La Selección Argentina ya tiene definido su mapa para lo que sigue en este Mundial 2026, por lo menos si todo sale como Lionel Scaloni y compañía pretenden: terminar primeros en el grupo J.

En ese mapa hay un punto que se repite una y otra vez: Kansas City, la ciudad que recibió a la Selección a principio de mes.

Esta ciudad se transformó, directamente, en la casa de la Selección durante la Copa del Mundo. Al menos hasta los cuartos de final.

Porque más allá de los viajes y de los partidos, el seleccionado campeón del mundo siempre volverá al mismo lugar. En el cuerpo técnico consideran que su ubicación (está emplazada en el ombligo de Estados Unidos) es crucial para ayudar a dosificar las cargas y evitar el desgaste que producen los viajes.

Tras cada partido, Argentina siempre volverá al mismo hotel y trabajará en el mismo centro de entrenamiento. Esa rutina no la negociará por nada del mundo.

La planificación ya está definida. El fin de semana la delegación viajará a Dallas para disputar el segundo duelo de la fase de grupos frente a Austria.

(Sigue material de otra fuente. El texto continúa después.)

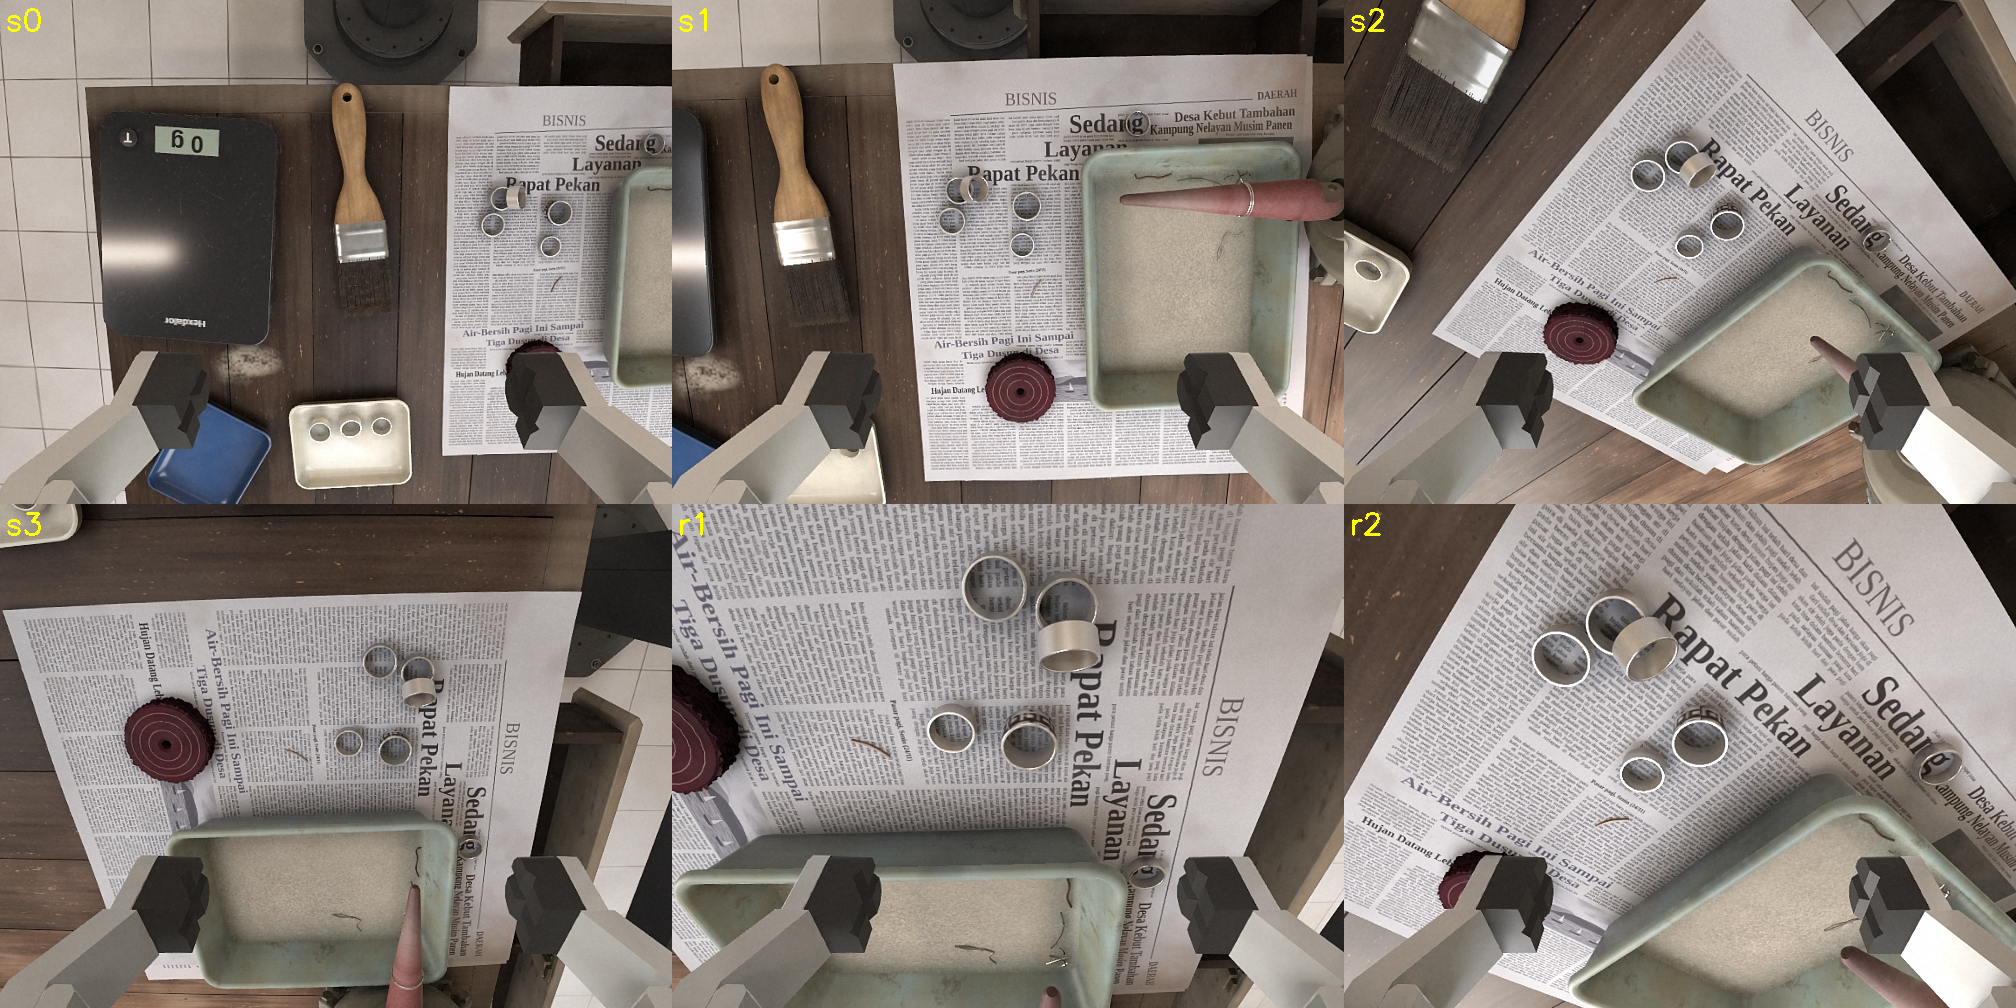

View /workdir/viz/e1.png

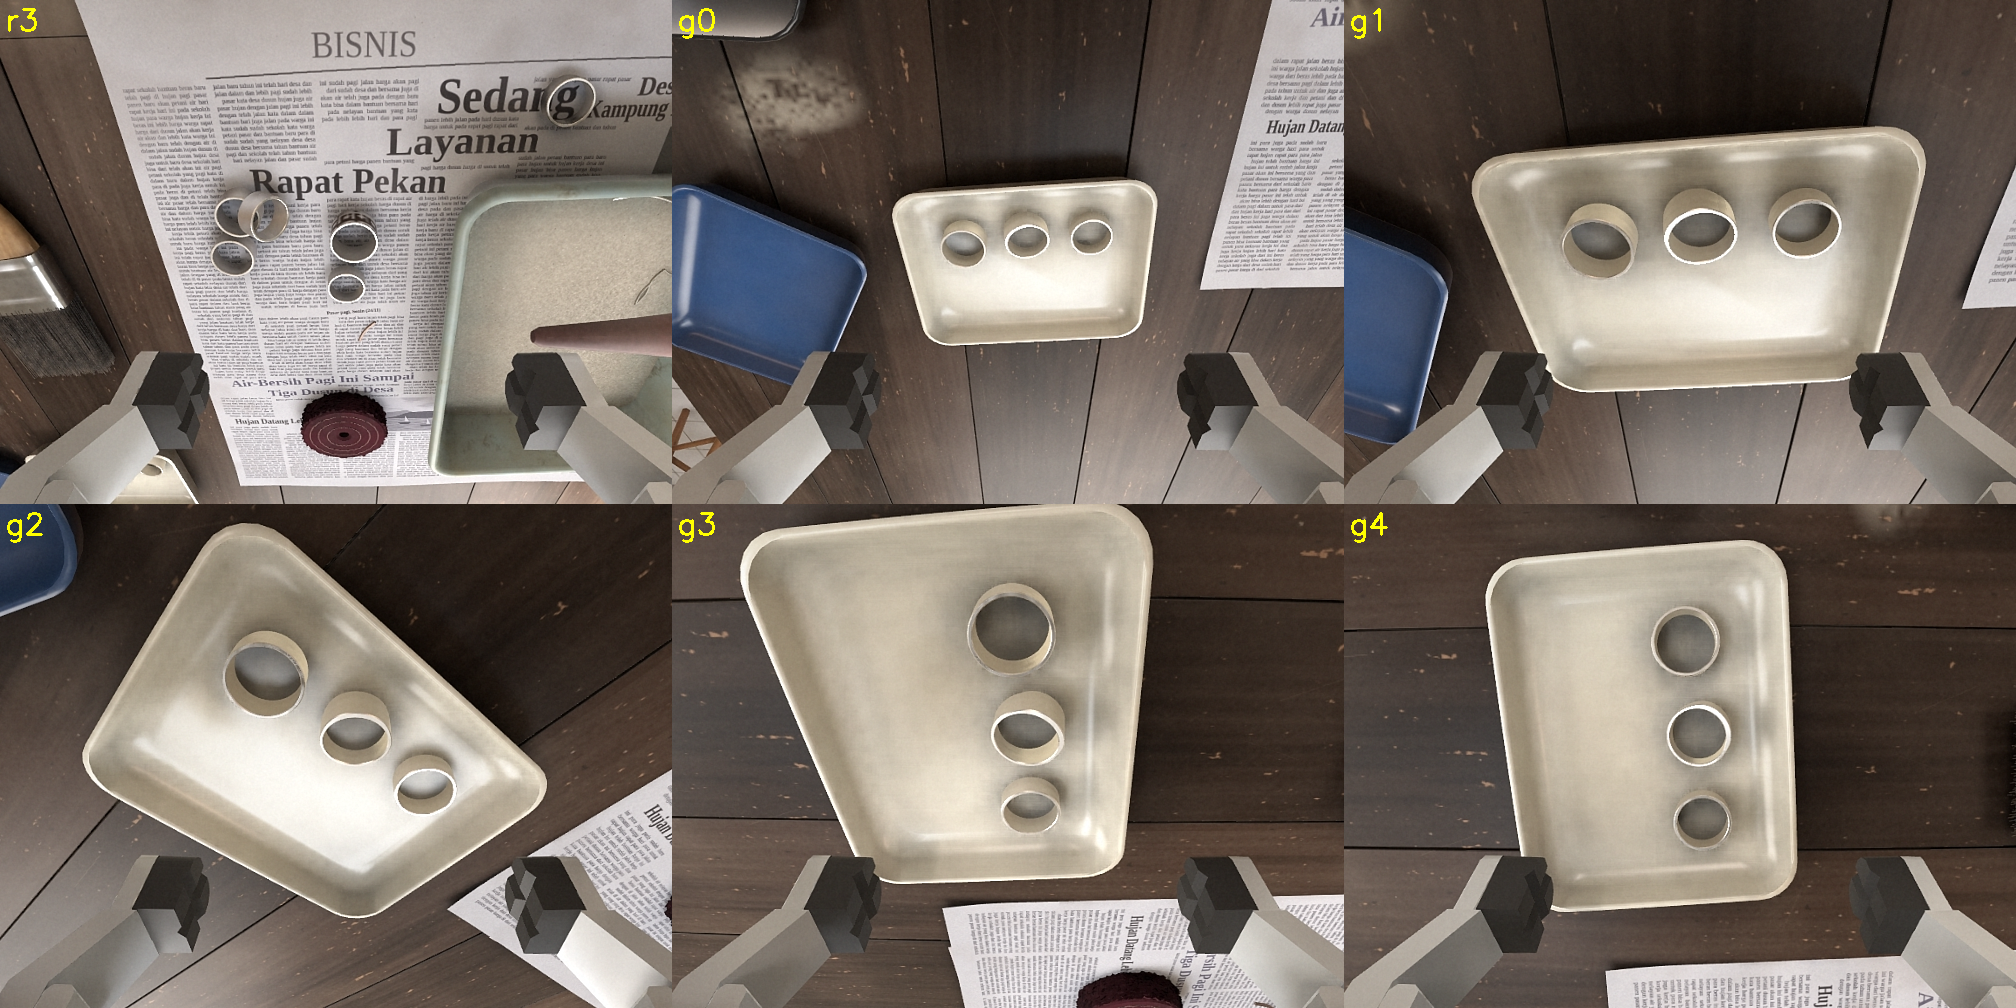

Pero luego de ese partido regresará inmediatamente a Kansas City.

No habrá cambios, ni mudanzas, ni mucho menos nuevas sedes. Por más que el tercer juego también se dispute en Dallas.

La idea de Scaloni es que los jugadores mantengan los hábitos y eviten los constantes cambios que propone un Mundial gigantesco como este.

La historia volverá a repetirse unos días más tarde. Argentina regresará a Dallas para jugar frente a Jordania en el cierre de la fase de grupos, y una vez más, terminado ese encuentro, volverá a Kansas City.

Cómo será el panorama en la etapa de playoffs

Recién allí comenzará la etapa eliminatoria, y si la Selección consigue quedarse con el primer puesto del grupo, el camino seguirá teniendo a Kansas City como eje.

El equipo viajará a Miami para disputar los 16avos de final y regresará otra vez a Missouri. Volverá al hotel Origin y al Compass Minerals Center. Volverá a entrenarse en las mismas canchas y a dormir en las mismas habitaciones.

Y luego viajará a Atlanta para afrontar los octavos de final. ¿Después? Más Kansas City. Porque incluso en caso de avanzar a cuartos de final, la logística permanecerá inalterable.

La delegación volverá una vez más a la ciudad que eligió como refugio desde el comienzo y sólo después de esa instancia llegará la despedida.

Ahí sí, si el sueño continúa, la Selección dejará definitivamente Kansas City para instalarse en Atlanta, en donde disputaría una eventual semifinal.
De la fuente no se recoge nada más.